El Ecuador adoptó como política pública nacional la plena liberalización del transporte aéreo, con excepción de tráfico de cabotaje[1]. Con esto, se encamina a la aplicación de las políticas de “cielos abiertos” para mejorar la conectividad aérea y con miras a potenciar el turismo. Así, el país deja atrás una política aerocomercial restrictiva y proteccionista que limitó el crecimiento del sector.

A esta decisión se añade la implementación de beneficios para las aerolíneas, como el subsidio del combustible para aeronaves dentro de la red de aeropuertos administrados por la Dirección General de Aviación Civil (DGAC), y los aeropuertos de administración municipal. Podría percibirse que la DGAC no ha sido lo suficientemente efectiva en dinamizar la utilización de los aeropuertos que maneja, por lo tanto, esta medida busca atraer nuevas operaciones comerciales a estos aeródromos para amortizar la millonaria inversión que se realizó en infraestructura, que en su mayoría tiene carácter nacional, a excepción del aeropuerto de Manta y los de carácter binacional fronterizos en Esmeraldas y Santa Rosa.

La política de cielos abiertos y las condiciones favorables para las operaciones aerocomerciales en el mercado ecuatoriano, han generado expectativa y hasta el momento se espera el regreso y mayor participación de aerolíneas como Spirit Airlines, Condor, VivaColombia, así como la suscripción de más acuerdos aerocomerciales, como el del recientemente aprobado acuerdo bilateral con Canadá que, entre otras cosas, permite vuelos directos entre las dos naciones.

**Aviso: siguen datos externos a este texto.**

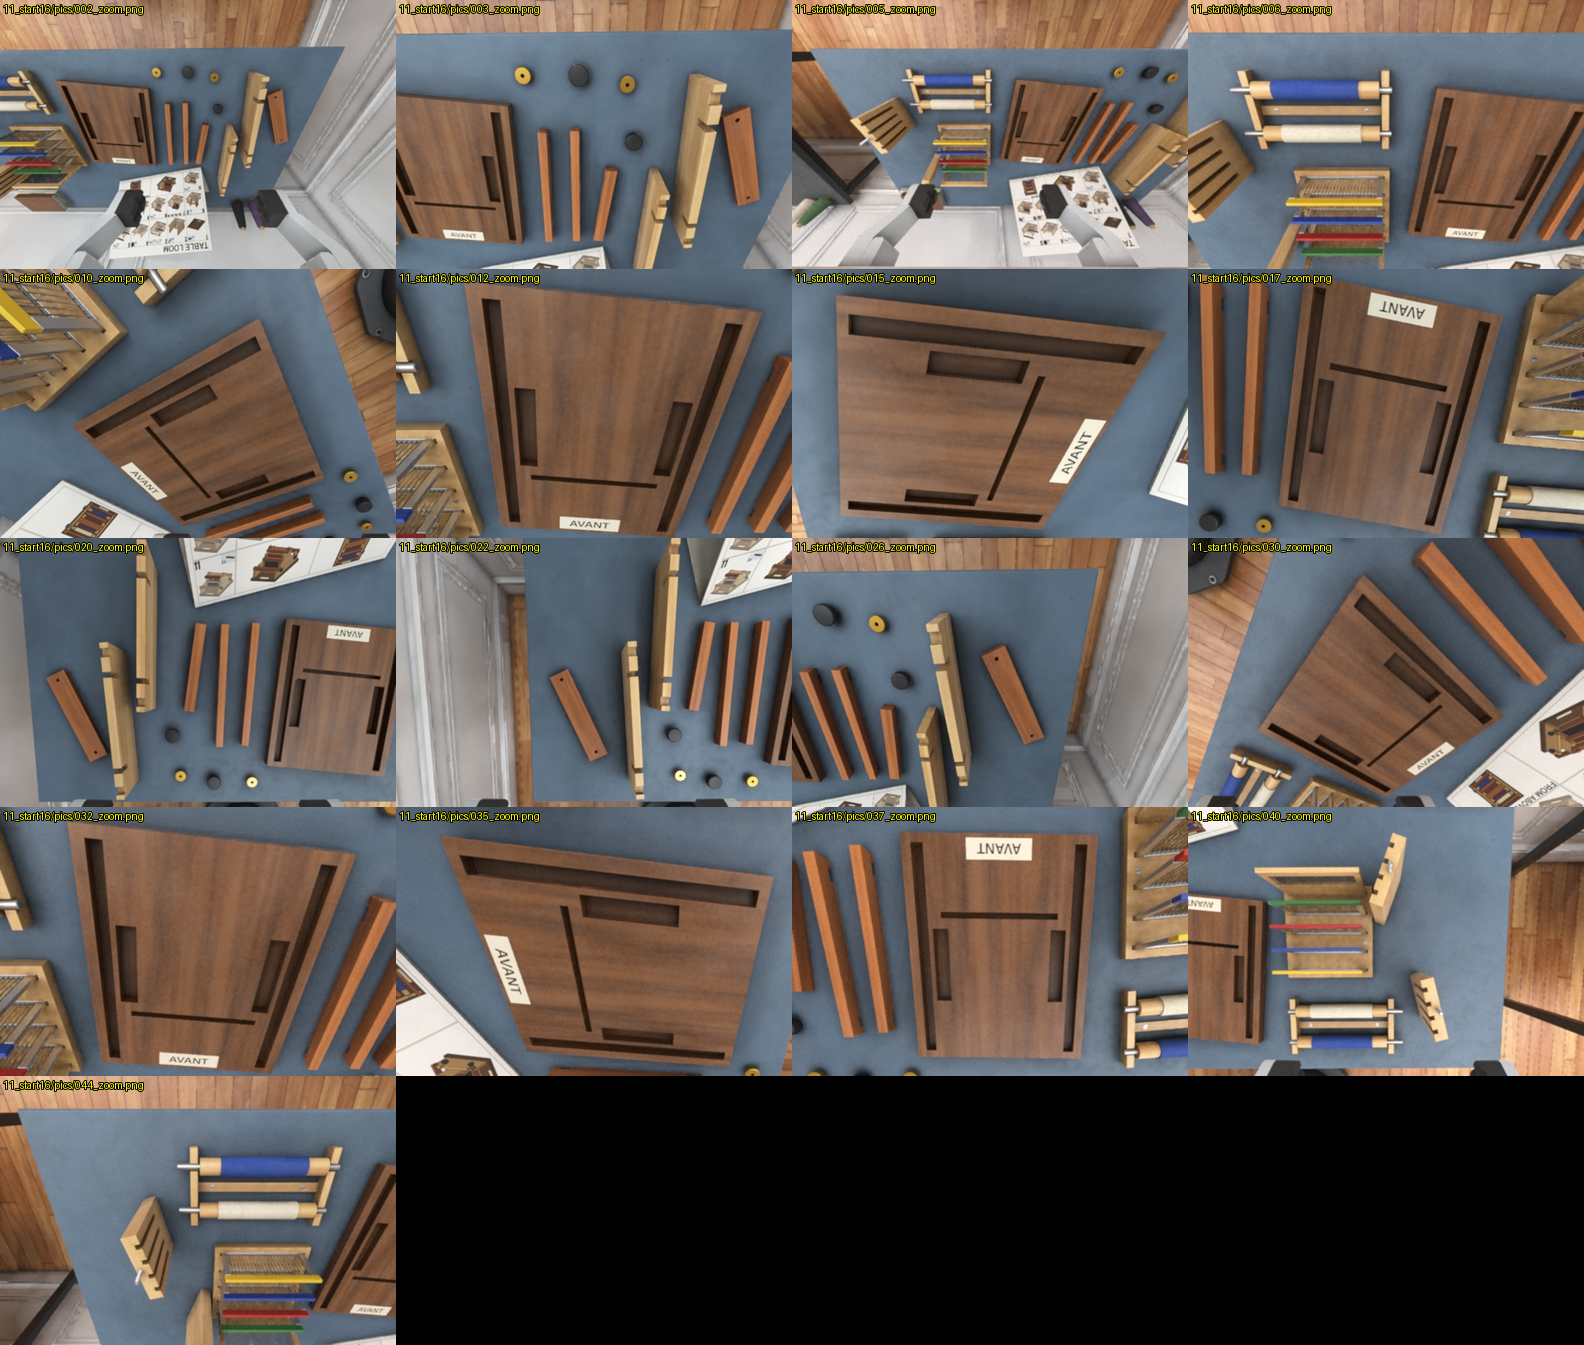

Por otro lado, los cielos abiertos suponen libre competencia en el mercado; es decir, que no se podrán interponer restricciones en los vuelos comerciales con respecto a número de aerolíneas, capacidad, frecuencia y aeronaves. En este sentido, la negociación de los convenios de cielos abiertos que deberán darse entre las naciones interesadas, respetará los principios de libre y sana competencia, en búsqueda de garantizar la prestación permanente de servicios y evitando las prácticas desleales o el abuso de posiciones dominantes o monopólicas.

De manera opcional, se podría aplicar la séptima Libertad del Aire sobre transporte de carga. Es decir, se permitiría a una aerolínea realizar operaciones de carga entre el otro país y un tercero mediante vuelos que no tienen por qué hacer escalas en, proceder de, o tener como destino el país de origen de dicha aerolínea.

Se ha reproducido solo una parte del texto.